Sophomore forward Bob Nork had played only a single game as a reserve the previous year and gone scoreless, but this season he emerged as the team's leading scorer by a wide margin. While the rest of the team struggled in all aspects of the game, he averaged a career-high 10.4 points per game and scored a career-high 135 points, while the other four starters combined scored only 141 points. He scored 12 of the team's 20 points against Lafayette and 11 of its 20 points against Army

==Roster==
Sources

Georgetown players did not wear numbers on their jerseys this season. The first numbered jerseys in Georgetown men's basketball history would not appear until the 1933-34 season.

| Name | Height | Weight (lbs.) | Position | Class | Hometown | Previous Team(s) |
|---|---|---|---|---|---|---|
| George Donovan | N/A | N/A | G | So. | Springfield, MA, U.S. | Dean HS |
| Don Flavin | N/A | N/A | F | Jr. | Portland, ME, U.S. | Portland HS |
| William "Pete" Gitlitz | N/A | N/A | G | Sr. | N/A | N/A |
| Walter Hickey | N/A | N/A | G | Jr. | Rochester, NY, U.S. | Aquinas Institute |
| Al Johannes (or Johannis) | N/A | N/A | C | Sr. | N/A | N/A |
| Don McCann | N/A | N/A | G | So. or Sr. | South Portland, ME, U.S. | Portland HS |
| Bob Nork | 5'6" | N/A | F | So. | Shenandoah, PA, U.S. | Shenandoah HS |
| Tom O'Leary | N/A | N/A | G | N/A | N/A | N/A |
| Richie Ryan | N/A | N/A | F | Sr. | Boston, MA, U.S. | Boston College HS |
| John Shea | N/A | N/A | C | N/A | N/A | N/A |
| John Tomaini | N/A | N/A | C | Jr. | N/A | N/A |
| George Vukmanic | N/A | N/A | G | So. | N/A | N/A |

==1925–26 schedule and results==
Sources

It was common practice at this time for colleges and universities to include non-collegiate opponents in their schedules, with the games recognized as part of their official record for the season, so the February 24, 1926, game against the Crescent Athletic Club counted as part of Georgetown's won-loss record for 1925-26. It was not until 1952, after the completion of the 1951-52 season, that the National Collegiate Athletic Association (NCAA) ruled that colleges and universities could no longer count games played against non-collegiate opponents in their annual won-loss records.

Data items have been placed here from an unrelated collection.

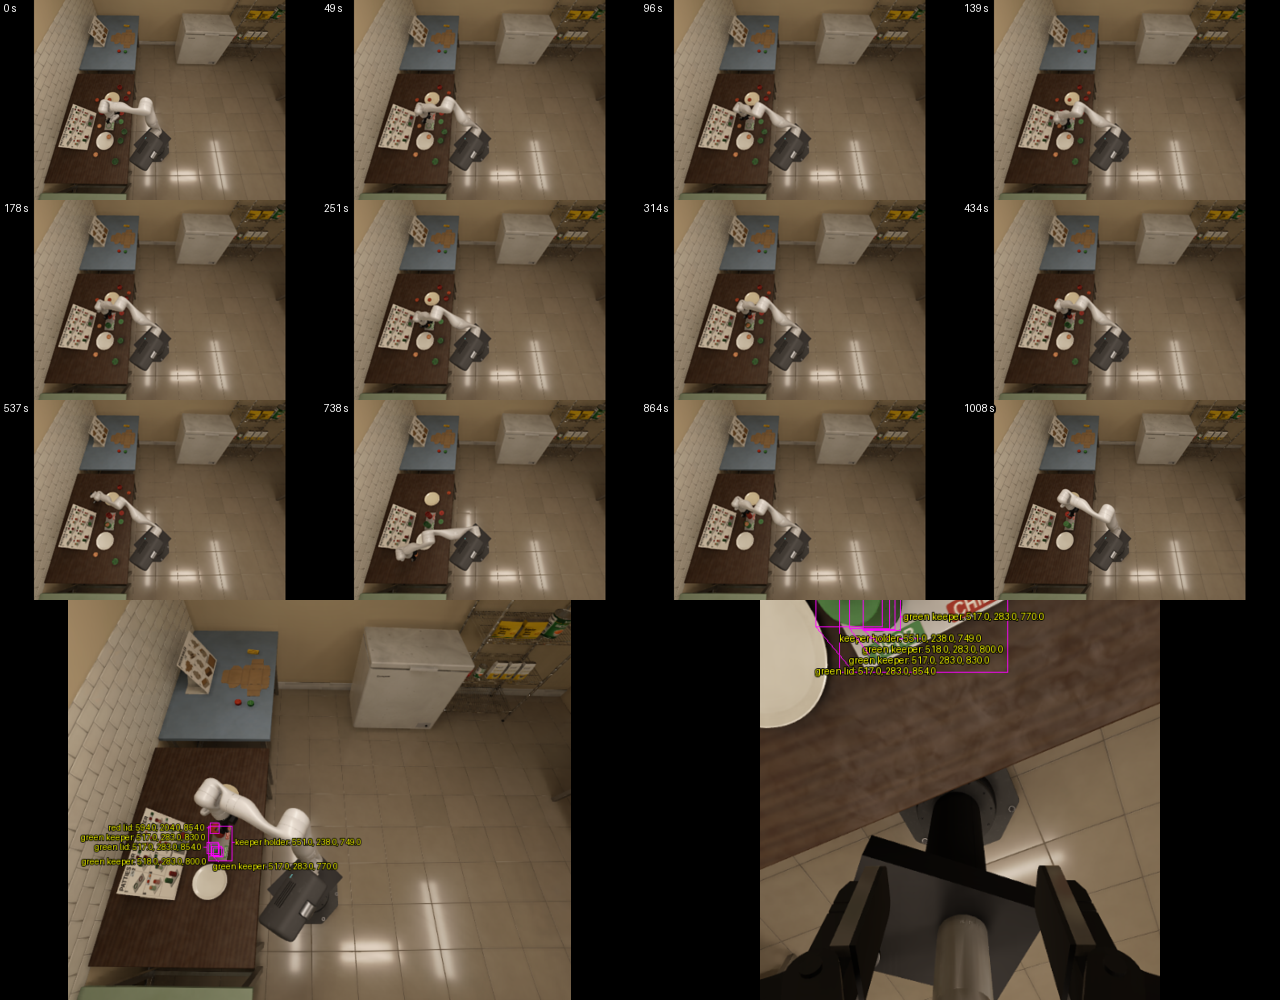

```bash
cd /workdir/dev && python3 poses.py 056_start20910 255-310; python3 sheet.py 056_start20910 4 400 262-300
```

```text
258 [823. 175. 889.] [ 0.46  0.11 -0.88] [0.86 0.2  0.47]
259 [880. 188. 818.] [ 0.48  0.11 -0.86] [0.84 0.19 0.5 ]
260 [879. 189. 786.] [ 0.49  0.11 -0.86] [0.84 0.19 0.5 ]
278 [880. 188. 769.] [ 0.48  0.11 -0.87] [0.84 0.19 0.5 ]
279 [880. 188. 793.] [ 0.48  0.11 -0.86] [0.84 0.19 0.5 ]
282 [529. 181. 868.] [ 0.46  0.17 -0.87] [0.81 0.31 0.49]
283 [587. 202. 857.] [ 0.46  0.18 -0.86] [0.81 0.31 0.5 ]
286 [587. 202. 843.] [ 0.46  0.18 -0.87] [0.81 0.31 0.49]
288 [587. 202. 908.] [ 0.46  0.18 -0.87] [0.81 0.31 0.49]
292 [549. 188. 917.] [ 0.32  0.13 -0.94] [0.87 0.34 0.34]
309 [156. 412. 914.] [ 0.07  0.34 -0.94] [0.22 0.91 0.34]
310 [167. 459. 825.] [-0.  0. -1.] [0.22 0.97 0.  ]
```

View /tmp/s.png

| Date time, TV | Opponent | Result | Record | Site city, state |
Regular Season
| Mon., Jan. 11, 1926 no, no | Mount St. Mary's | W 32–31 | 1-0 | Ryan Gymnasium Washington, DC |
| Tue., Jan. 12, 1926 no, no | Lafayette | L 20–21 ^{OT} | 1-1 | Ryan Gymnasium Washington, DC |
| Sat., Jan. 16, 1926 no, no | Bucknell | L 18–23 | 1-2 | Ryan Gymnasium Washington, DC |
| Sat., Jan. 23, 1926 no, no | at Army | L 20–47 | 1-3 | Hayes Gymnasium West Point, NY |
| Tue., Jan. 26, 1926 no, no | Lebanon Valley | W 26–22 | 2-3 | Ryan Gymnasium Washington, DC |
| Sat., Jan. 30, 1926 no, no | Washington (Md.) | W 27–23 | 3-3 | Ryan Gymnasium Washington, DC |
| Fri., Feb. 5, 1926 no, no | Navy | L 29–42 | 3-4 | Dahlgren Hall Annapolis, MD |
| Wed., Feb. 10, 1926 no, no | Dickinson | W 24–15 | 4-4 | Ryan Gymnasium Washington, DC |
| Fri., Feb. 12, 1926 no, no | at Penn State | L 19-30 | 4-5 | Armory State College, PA |
| Fri., Feb. 19, 1926 no, no | William & Mary | L 23–25 | 4-6 | Ryan Gymnasium Washington, DC |
| Wed., Feb. 24, 1926 no, no | at Crescent Athletic Club | L 35–44 | 4-7 | Crescent Gymnasium New York, NY |
| Thu., Feb. 25, 1926 no, no | at Fordham | L 18–35 | 4-8 | Rose Hill Gymnasium Bronx, NY |
| Fri., Feb. 26, 1926 no, no | Pennsylvania Military | W 43–34 | 5-8 | Ryan Gymnasium Washington, DC |
*Non-conference game. (#) Tournament seedings in parentheses.